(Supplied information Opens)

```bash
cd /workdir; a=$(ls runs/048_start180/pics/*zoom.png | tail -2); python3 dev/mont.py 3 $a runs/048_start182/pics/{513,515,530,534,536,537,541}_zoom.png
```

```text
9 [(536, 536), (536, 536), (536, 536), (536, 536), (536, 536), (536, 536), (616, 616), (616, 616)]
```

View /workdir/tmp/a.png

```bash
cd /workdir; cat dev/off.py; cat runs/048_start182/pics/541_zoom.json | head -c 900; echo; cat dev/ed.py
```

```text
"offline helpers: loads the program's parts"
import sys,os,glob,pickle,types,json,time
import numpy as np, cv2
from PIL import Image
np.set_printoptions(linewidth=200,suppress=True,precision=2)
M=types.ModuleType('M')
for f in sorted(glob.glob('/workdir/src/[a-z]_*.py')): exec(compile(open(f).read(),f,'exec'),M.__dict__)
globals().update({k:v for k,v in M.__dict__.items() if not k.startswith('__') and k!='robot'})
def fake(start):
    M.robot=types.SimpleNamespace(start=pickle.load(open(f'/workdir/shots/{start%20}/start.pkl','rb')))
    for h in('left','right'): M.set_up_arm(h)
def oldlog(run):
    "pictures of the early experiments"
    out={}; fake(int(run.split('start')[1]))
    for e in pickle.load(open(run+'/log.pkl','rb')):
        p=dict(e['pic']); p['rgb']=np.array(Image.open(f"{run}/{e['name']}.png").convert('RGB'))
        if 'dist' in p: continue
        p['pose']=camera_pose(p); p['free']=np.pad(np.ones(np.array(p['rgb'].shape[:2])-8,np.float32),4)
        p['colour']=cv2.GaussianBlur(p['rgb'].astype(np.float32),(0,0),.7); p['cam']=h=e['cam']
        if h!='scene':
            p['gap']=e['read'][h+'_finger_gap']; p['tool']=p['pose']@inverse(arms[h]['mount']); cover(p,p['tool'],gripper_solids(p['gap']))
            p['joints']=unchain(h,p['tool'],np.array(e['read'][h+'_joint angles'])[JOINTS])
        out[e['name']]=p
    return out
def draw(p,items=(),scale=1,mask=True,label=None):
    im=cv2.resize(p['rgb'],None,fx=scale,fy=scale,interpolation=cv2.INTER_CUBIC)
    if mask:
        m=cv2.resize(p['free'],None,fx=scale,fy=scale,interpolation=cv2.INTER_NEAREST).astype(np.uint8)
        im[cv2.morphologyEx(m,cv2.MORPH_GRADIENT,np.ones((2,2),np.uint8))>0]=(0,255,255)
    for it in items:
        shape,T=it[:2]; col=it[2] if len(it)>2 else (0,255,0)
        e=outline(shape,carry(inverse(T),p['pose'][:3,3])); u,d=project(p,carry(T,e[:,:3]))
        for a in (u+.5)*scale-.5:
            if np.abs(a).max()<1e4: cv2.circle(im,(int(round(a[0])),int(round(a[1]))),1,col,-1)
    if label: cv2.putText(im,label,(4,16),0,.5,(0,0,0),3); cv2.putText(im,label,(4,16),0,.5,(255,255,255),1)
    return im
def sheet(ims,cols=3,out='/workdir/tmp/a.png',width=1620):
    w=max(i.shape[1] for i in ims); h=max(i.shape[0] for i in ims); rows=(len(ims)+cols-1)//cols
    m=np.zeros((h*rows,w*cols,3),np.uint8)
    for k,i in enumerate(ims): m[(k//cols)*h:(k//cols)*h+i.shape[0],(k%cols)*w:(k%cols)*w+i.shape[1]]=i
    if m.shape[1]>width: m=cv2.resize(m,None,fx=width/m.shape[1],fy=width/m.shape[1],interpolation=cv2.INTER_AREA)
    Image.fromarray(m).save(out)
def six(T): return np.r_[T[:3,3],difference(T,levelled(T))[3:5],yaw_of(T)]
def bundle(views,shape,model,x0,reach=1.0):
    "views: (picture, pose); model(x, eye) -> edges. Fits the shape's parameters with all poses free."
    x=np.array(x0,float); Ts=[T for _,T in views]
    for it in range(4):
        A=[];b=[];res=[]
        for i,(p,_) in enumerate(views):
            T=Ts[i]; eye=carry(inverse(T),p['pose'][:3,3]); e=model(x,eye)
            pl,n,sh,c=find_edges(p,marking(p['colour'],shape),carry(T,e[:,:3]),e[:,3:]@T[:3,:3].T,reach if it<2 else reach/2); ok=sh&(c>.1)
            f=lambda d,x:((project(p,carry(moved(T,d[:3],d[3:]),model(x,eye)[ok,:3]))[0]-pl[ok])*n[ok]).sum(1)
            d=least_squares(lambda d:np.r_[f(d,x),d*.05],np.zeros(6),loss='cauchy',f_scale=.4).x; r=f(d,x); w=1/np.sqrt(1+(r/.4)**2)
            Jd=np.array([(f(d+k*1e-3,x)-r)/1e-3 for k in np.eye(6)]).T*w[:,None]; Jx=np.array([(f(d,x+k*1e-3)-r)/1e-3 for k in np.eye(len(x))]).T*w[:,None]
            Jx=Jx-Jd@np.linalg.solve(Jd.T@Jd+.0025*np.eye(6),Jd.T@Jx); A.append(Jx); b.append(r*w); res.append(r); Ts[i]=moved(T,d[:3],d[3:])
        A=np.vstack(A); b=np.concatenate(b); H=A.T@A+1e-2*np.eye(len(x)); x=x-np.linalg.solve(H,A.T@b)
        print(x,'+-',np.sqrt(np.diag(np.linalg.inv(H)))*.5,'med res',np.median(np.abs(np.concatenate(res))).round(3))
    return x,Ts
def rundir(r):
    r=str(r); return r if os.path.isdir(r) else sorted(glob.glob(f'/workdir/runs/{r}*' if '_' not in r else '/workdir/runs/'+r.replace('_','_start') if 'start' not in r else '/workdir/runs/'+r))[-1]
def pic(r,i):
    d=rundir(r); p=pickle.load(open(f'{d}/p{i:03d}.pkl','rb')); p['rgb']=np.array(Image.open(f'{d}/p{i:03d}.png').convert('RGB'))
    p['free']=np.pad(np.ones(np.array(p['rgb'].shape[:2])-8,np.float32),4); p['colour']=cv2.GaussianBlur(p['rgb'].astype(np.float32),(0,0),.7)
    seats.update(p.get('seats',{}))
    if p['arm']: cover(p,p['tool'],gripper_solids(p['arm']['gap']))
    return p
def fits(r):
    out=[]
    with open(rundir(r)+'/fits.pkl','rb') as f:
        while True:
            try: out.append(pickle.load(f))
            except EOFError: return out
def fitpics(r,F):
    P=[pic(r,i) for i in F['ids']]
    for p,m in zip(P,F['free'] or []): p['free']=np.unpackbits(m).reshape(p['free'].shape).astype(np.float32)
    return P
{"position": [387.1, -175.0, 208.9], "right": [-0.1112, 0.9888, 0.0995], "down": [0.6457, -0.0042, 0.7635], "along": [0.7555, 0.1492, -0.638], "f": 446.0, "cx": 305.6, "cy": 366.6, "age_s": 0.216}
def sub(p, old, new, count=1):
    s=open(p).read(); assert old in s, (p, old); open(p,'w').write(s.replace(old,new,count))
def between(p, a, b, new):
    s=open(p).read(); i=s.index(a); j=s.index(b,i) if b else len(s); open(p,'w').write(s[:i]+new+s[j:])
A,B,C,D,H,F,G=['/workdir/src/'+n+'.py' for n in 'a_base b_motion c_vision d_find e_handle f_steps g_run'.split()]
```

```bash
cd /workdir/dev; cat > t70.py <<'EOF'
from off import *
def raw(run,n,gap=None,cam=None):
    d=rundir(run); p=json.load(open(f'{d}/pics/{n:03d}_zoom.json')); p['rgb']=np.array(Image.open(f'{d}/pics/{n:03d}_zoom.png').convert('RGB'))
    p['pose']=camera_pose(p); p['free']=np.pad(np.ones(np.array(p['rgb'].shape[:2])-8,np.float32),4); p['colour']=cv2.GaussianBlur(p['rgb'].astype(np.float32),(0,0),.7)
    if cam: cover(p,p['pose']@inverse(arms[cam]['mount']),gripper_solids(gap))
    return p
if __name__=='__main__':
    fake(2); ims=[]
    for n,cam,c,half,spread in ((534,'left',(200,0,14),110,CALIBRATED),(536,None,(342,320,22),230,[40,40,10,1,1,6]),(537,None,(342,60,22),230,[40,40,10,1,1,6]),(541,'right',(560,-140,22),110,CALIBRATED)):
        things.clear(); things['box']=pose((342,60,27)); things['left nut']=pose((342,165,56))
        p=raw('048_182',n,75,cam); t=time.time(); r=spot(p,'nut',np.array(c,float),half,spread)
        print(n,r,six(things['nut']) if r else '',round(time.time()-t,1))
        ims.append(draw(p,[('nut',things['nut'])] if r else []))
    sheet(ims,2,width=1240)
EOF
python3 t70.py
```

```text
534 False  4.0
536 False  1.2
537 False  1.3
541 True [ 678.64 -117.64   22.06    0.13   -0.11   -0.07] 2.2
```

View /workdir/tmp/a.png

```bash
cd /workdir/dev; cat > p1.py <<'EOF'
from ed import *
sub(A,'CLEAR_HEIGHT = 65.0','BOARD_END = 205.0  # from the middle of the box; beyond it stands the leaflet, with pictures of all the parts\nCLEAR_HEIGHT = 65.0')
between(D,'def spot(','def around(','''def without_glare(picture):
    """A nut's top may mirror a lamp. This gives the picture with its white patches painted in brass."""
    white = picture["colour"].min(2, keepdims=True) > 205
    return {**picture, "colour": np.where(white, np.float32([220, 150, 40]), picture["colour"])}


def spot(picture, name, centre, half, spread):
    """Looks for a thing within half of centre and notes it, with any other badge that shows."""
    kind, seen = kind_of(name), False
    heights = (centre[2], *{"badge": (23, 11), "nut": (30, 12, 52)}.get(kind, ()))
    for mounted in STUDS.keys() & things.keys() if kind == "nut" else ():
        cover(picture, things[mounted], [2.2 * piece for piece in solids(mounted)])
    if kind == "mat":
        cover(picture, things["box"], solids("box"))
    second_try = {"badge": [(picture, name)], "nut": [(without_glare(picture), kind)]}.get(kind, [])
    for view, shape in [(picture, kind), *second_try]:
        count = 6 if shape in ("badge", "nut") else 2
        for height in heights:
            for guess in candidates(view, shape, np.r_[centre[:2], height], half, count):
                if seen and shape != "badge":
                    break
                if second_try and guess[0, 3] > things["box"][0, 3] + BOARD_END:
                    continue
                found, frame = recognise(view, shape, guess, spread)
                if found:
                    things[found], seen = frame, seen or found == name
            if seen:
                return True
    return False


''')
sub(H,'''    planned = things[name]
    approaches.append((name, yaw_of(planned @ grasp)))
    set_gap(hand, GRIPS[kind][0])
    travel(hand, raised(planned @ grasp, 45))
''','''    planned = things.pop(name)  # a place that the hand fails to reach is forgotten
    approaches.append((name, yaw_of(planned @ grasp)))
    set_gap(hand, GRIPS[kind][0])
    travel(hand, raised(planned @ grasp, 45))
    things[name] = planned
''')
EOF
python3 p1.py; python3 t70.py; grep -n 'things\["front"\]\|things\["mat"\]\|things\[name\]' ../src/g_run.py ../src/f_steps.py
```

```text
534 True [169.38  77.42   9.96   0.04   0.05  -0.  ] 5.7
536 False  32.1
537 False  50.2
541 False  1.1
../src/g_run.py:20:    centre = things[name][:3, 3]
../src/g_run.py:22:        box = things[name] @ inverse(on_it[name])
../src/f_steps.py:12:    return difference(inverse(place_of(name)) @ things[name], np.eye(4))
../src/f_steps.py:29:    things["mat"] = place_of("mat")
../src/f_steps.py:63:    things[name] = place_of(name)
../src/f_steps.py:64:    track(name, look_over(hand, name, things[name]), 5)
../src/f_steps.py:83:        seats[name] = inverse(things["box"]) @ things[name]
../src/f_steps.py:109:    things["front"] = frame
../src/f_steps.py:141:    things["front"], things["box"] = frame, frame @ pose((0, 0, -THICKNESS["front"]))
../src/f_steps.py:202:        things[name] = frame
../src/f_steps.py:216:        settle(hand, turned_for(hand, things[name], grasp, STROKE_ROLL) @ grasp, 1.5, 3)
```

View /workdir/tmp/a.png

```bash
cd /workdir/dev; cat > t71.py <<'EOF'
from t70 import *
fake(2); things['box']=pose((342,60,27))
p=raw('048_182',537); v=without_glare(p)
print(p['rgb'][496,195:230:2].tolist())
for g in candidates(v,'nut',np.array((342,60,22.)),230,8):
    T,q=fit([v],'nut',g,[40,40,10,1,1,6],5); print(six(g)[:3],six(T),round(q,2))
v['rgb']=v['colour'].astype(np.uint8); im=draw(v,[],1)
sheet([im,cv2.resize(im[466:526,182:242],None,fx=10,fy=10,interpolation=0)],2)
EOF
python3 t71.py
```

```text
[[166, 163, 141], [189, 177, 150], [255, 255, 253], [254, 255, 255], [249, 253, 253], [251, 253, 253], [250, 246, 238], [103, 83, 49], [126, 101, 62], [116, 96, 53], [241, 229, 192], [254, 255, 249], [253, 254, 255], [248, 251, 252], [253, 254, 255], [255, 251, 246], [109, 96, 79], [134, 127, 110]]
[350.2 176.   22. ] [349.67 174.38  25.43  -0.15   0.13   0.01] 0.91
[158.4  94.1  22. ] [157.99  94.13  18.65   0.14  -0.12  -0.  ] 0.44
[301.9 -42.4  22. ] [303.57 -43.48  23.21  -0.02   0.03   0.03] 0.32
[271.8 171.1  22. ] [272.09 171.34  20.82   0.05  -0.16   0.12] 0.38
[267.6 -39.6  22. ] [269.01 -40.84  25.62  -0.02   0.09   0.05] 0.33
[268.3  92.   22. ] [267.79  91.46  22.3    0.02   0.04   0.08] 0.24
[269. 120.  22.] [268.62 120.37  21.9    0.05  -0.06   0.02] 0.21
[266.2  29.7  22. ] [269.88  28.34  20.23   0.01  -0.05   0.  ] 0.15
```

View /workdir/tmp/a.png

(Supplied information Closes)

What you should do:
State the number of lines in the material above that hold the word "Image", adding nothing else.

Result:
5